Connaître les grandes lignes du diagnostic permet d’orienter les personnes identifiées comme potentiellement déprimées vers une prise en charge adéquate. L’examen psychiatrique contribue à distinguer un trouble dépressif caractérisé d’un trouble mineur, d’éliminer des causes organiques ou toxiques susceptibles d’expliquer la symptomatologie, de situer la dépression dans la trajectoire de vie du sujet et de décider des modalités thérapeutiques à adopter. Le traitement de fond ambulatoire d’un épisode dépressif majeur repose sur l’administration d’antidépresseurs – associés ou non à d’autres traitements symptomatiques (anxiolytiques, hypnotiques, sur une très courte durée…) – et sur une prise en charge psychothérapique. Cette dernière aidera à identifier les facteurs explicatifs éventuels de la maladie, à accompagner la guérison, et à prévenir les récidives. Certaines situations, notamment les dépressions résistantes, invitent à des traitements spécifiques, comme une électroconvulsivothérapie.

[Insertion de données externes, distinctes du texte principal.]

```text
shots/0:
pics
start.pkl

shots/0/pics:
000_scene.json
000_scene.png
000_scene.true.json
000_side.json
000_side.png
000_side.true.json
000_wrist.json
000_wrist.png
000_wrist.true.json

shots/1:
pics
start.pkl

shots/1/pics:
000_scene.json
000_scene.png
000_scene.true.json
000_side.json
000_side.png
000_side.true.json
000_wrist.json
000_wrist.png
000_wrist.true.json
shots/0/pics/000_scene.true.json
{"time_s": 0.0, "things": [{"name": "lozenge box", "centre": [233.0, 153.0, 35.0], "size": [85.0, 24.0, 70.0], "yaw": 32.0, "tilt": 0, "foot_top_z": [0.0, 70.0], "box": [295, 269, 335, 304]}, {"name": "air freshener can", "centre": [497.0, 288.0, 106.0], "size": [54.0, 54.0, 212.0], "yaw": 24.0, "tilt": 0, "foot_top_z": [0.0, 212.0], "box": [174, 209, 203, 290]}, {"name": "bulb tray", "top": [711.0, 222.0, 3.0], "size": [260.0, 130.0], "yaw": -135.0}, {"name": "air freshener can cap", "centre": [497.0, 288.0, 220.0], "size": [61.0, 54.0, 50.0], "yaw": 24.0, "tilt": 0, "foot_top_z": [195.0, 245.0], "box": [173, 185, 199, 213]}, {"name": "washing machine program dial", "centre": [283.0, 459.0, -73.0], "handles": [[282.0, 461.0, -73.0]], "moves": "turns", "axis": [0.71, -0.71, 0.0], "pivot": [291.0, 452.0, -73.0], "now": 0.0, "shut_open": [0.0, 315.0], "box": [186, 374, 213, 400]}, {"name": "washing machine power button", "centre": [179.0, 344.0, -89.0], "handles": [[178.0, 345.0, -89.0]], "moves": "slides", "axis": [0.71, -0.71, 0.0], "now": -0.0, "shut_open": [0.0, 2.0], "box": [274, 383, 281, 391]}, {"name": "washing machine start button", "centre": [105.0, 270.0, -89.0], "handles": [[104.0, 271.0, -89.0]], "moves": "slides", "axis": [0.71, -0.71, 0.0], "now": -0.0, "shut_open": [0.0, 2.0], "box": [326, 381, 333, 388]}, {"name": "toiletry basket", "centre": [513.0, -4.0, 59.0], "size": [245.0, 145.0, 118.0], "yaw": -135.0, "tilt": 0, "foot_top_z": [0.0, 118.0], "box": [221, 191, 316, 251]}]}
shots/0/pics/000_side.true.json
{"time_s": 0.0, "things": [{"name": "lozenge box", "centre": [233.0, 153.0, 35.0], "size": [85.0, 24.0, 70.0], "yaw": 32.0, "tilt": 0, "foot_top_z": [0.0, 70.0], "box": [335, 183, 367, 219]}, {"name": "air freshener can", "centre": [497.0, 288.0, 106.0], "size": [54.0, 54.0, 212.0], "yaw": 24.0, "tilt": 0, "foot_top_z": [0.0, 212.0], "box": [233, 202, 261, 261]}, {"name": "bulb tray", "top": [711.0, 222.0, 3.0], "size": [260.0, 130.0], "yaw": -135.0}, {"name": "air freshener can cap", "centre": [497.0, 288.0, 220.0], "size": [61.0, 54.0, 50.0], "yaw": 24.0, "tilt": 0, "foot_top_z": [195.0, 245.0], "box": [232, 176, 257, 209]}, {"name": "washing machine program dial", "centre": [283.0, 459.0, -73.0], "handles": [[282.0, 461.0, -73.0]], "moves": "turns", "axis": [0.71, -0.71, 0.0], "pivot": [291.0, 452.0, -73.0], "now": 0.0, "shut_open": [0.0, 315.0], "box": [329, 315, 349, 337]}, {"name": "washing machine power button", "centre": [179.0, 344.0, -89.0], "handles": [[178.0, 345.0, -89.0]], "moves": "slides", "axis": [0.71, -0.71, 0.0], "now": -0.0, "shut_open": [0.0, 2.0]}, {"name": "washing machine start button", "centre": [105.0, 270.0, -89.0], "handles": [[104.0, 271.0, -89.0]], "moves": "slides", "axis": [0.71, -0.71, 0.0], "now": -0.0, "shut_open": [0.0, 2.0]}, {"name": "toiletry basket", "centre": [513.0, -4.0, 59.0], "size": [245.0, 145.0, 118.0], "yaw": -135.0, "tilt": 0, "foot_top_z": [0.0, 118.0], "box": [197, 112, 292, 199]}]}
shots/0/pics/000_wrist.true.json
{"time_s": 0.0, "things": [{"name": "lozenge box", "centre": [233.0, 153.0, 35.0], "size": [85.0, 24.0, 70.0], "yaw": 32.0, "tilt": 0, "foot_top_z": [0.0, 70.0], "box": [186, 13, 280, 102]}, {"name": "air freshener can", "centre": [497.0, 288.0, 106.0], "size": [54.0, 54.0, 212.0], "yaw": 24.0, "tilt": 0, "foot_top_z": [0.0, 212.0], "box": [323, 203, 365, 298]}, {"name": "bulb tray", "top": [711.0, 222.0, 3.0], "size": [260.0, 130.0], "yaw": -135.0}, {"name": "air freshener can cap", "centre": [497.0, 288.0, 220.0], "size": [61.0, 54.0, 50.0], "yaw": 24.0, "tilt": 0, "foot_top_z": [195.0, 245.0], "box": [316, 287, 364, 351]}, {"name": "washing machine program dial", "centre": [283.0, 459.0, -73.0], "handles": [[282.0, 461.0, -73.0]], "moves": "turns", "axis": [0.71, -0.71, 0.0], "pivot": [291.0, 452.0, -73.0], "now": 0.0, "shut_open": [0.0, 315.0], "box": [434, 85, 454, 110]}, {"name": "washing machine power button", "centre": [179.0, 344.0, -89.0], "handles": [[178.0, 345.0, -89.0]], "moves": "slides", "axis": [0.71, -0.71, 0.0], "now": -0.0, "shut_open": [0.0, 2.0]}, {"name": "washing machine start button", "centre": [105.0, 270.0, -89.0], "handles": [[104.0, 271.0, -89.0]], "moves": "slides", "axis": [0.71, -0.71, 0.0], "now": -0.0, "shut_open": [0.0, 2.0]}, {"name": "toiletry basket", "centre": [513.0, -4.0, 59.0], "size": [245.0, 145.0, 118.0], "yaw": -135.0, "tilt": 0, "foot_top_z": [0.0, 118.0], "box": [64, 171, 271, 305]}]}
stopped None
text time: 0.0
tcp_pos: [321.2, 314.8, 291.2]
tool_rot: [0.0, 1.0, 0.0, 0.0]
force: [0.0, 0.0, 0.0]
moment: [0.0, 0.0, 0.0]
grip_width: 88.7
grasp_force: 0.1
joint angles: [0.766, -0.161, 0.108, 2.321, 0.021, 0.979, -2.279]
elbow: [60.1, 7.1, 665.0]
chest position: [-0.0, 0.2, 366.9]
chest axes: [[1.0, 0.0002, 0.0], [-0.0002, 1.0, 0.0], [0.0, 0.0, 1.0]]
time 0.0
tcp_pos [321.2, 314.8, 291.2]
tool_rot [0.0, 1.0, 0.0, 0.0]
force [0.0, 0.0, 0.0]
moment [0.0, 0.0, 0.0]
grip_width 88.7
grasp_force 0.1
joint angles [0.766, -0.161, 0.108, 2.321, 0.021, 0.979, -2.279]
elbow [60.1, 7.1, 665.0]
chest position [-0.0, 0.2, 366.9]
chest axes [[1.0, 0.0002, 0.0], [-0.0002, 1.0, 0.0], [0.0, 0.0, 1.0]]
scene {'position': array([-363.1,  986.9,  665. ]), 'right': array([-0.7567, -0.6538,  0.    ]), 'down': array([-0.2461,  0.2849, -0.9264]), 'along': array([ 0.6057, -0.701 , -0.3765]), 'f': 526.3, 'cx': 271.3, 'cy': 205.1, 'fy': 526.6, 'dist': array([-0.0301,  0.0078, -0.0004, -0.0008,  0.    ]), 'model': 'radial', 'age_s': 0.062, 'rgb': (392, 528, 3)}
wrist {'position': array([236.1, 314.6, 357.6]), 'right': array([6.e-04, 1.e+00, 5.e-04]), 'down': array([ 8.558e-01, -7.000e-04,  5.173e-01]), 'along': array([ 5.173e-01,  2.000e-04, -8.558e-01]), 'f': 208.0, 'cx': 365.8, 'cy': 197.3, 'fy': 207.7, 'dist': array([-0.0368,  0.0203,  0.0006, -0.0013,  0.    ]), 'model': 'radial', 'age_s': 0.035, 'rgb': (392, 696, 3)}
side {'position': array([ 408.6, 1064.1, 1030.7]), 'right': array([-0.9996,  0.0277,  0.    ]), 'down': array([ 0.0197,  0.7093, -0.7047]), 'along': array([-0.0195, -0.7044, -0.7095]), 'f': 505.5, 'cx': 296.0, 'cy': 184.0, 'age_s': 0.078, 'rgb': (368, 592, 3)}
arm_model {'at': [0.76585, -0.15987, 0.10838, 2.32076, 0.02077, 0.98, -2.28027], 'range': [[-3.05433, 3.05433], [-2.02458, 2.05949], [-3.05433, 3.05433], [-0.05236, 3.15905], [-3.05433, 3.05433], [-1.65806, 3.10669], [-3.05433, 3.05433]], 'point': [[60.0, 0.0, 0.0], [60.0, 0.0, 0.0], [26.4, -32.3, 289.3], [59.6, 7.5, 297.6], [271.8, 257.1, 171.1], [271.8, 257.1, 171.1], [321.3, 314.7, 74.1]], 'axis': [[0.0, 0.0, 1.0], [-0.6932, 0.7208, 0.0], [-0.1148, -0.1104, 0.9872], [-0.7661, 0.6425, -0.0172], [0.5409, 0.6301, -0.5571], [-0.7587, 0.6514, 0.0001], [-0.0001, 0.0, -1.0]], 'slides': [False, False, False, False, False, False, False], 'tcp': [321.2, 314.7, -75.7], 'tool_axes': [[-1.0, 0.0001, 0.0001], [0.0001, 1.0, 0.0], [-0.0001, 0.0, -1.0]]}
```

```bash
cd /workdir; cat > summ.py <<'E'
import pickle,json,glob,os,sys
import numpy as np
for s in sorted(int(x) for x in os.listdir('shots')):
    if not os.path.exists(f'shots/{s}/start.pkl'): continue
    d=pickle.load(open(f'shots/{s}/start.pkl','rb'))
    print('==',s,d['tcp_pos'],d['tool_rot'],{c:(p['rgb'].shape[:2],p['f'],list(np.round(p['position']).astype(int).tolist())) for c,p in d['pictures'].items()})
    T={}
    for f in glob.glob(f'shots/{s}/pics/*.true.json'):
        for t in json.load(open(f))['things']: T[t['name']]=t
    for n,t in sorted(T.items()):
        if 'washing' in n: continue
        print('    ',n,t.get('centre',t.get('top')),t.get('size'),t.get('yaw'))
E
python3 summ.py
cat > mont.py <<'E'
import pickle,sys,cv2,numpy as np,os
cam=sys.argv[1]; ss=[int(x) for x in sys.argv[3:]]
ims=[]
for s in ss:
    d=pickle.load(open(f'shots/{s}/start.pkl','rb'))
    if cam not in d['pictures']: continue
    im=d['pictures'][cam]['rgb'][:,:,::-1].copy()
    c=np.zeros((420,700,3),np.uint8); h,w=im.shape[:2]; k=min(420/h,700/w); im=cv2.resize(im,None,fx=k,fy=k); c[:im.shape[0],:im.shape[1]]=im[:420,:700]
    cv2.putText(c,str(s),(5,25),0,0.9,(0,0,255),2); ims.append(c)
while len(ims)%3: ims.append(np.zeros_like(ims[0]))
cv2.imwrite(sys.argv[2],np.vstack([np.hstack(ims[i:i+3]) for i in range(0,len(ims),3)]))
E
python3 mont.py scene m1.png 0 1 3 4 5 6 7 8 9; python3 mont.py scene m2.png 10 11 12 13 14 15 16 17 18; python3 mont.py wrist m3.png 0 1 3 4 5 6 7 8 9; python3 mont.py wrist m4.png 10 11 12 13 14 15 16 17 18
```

Petit rappel physiopathologique : la dépression est liée à une altération des systèmes de neurotransmission au niveau cérébral. Elle s’accompagne, notamment, d’une diminution des taux de monoamines (noradrénaline, dopamine et sérotonine) dans la synapse neuronale et de perturbations dans l’homéostasie glutamatergique. Pour compenser ces effets, des antidépresseurs sont prescrits qui ont tous le même but : renforcer le tonus monoaminergique cérébral. Sept familles d’antidépresseurs sont à la disposition du prescripteur. Les plus utilisées en pratique sont les inhibiteurs de la recapture de la sérotonine (IRS) ; les antidépresseurs dits d’action duale car ils inhibent la recapture de la sérotonine et celle de la noradrénaline (IRSNa) ; et les tricycliques. On dispose aussi des inhibiteurs des monoamines-oxydases (IMAO) ; des antagonistes adrénergiques présynaptiques et, depuis peu, des agonistes mélatoninergiques et antagonistes des récepteurs 5-HT2c. En pratique, le choix de l’antidépresseur est adapté au patient en fonction de sa puissance d’action, de son côté plutôt stimulant ou sédatif, des pathologies associées, de l’efficacité de traitements antidépresseurs antérieurs… Si l’efficacité des antidépresseurs est réduite dans la dépression légère, elle est prouvée dans les formes modérées à sévères. Comme on s’en doute, moins les effets indésirables du traitement sont gênants, meilleure est l’observance.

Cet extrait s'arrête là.